I can't seem to articulate my opinion on social coercion very well, so I'm not going to bother trying to find a better way to word it because all people seemed concerned about here is quick zingers without actually trying to discuss the difference in viewpoint. If someone would take a moment to explain why I'm incorrect on social conditioning I might be able to get a better understanding of the issue and may even change my opinion, but nah, it's easier to just say I'm wrong without trying to tell me how or why. Again, I'm exhausted and I haven't eaten and I can't get my argument out in a way that doesn't make me sound like a blithering idiot so I'll just let you discuss whatever and hopefully when I come back somebody will have explained to me what's incorrect about my (weak) viewpoint rather than just saying "wrong zing x 1" (which Seed Eater is doing an excellent job at, thank you)
doesnt matter if you choose to wear the hijab and the burka and all that, it's still a misogynistic garb and people WANTING to wear it just shows how ingrained the misogyny is in their culture
[QUOTE=Lachz0r;40163839]doesnt matter if you choose to wear the hijab and the burka and all that, it's still a misogynistic garb and people WANTING to wear it just shows how ingrained the misogyny is in their culture[/QUOTE] What if they want to wear it, even if they leave the country and go to someplace that allows them to do what they want?
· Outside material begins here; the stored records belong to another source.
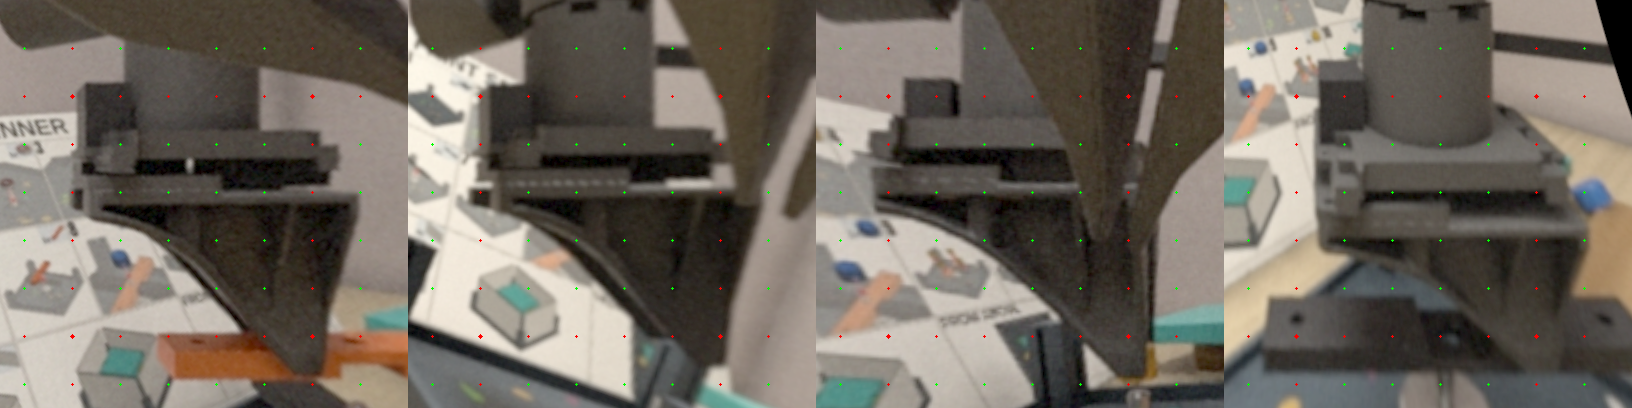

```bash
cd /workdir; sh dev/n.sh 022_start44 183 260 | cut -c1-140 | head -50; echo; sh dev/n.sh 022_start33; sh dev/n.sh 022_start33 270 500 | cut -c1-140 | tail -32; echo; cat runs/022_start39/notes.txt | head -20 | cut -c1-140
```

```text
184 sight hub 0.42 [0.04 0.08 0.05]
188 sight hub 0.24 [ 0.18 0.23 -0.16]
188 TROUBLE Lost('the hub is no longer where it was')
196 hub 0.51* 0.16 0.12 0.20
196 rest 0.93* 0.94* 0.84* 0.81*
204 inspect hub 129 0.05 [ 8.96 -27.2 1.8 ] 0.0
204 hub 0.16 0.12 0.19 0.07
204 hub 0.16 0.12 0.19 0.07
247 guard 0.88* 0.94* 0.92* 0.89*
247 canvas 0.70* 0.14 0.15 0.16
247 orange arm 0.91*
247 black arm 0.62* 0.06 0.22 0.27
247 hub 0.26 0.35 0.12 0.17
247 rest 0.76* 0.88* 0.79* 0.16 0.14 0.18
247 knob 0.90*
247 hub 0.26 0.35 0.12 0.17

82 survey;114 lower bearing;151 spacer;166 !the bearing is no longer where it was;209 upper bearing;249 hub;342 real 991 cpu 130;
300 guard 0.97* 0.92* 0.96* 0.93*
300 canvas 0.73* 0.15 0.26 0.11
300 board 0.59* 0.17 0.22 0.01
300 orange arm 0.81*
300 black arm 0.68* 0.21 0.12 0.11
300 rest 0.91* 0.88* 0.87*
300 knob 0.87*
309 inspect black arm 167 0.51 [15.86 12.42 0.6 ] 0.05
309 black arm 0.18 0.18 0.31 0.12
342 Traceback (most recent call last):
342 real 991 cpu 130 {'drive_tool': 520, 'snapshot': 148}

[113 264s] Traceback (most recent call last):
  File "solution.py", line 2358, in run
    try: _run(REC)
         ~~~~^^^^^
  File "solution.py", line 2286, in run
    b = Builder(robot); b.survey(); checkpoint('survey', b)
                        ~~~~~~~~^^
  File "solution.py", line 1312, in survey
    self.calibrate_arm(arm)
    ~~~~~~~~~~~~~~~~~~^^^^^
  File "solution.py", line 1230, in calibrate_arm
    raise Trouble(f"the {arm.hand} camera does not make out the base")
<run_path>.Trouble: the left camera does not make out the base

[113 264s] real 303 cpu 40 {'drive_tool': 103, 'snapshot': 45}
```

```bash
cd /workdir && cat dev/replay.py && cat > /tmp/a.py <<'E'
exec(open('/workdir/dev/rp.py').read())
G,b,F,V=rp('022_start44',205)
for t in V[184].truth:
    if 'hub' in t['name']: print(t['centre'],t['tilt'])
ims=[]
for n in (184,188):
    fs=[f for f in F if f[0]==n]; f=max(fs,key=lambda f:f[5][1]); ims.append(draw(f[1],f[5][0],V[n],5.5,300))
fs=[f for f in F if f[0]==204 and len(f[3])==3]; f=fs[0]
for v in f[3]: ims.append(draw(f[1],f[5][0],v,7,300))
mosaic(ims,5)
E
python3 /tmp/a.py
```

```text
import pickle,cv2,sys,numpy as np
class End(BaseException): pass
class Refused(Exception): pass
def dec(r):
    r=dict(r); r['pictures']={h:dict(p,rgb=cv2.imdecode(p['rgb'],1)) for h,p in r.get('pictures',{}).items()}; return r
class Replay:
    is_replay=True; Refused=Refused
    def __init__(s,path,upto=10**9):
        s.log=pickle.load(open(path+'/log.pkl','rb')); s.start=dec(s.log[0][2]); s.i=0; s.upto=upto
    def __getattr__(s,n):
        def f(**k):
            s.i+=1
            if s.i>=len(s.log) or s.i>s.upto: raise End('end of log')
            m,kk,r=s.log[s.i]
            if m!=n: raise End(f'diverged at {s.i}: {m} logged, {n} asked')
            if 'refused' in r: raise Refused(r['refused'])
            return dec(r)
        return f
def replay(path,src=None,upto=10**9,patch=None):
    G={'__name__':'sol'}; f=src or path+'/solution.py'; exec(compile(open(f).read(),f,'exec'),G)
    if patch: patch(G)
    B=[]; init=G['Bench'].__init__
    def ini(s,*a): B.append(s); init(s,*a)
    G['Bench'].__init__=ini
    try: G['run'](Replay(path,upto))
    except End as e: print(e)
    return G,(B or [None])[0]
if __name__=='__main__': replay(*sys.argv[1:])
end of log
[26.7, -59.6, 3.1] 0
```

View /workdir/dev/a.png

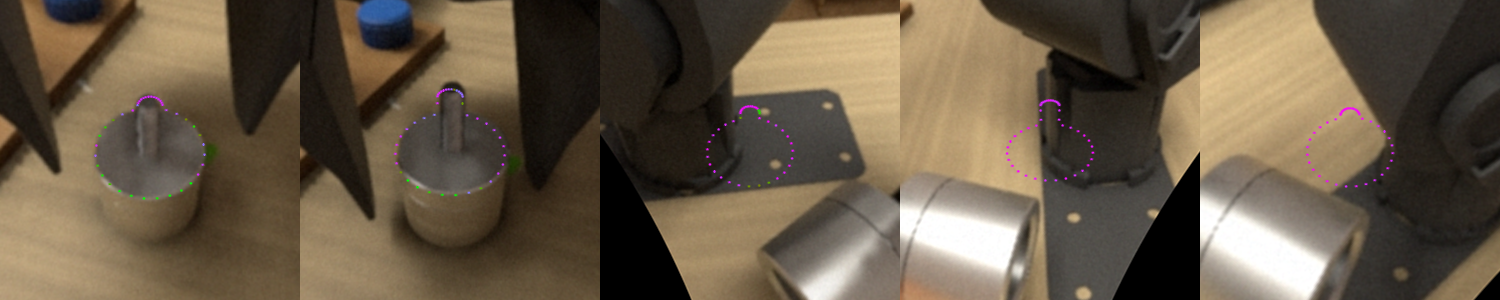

[QUOTE=PowerBall v1;40163408]Yeah maybe, but unless the pregnancy was forced upon her somehow I don't think it's entirely up to her.[/QUOTE] That's like saying the decision of getting divorced shouldn't be taken by one single party of a marriage because it is an act that takes place between two people, instead, the only way to get divorced would be that the two parties agree on getting divorced (which, while it's common, it is not always the case). Of course, the main difference here is that since it's the woman who has to bear with the act of giving birth to the child (and since in most societies women are usually the ones who actively look after and care for the child) then she should have the right to decide whether have the child or not.
[QUOTE=Lachz0r;40163839]doesnt matter if you choose to wear the hijab and the burka and all that, it's still a misogynistic garb and people WANTING to wear it just shows how ingrained the misogyny is in their culture[/QUOTE] You're clearly the world's foremost authority on all cultures and can prove beyond a shadow of a doubt that your culture is better than everyone else's and have made a thorough study of the symbolic significance of certain garments within other cultures and know enough to dismiss things that those cultures value as unimportant or irrelevant. Also you're a genius and you're never wrong.
Read that, Seed Eater, thanks, I'm understanding it at a better level now. I'm personally very apathetic towards societal expectations. I find it difficult to rationalize school and work, so that might've been an influence on my opinion. I didn't really think outside of my own perspective and it makes much more sense in the way you've described it, and it applies towards humanity rather than myself as an individual. Also, how in the fuck is clothing inherently misogynistic? That's like blaming a stone sitting on the ground for being supportive of stoning women to the death.
[QUOTE=ajrhug;40163664]are you being sarcastic[/QUOTE] are you being dense?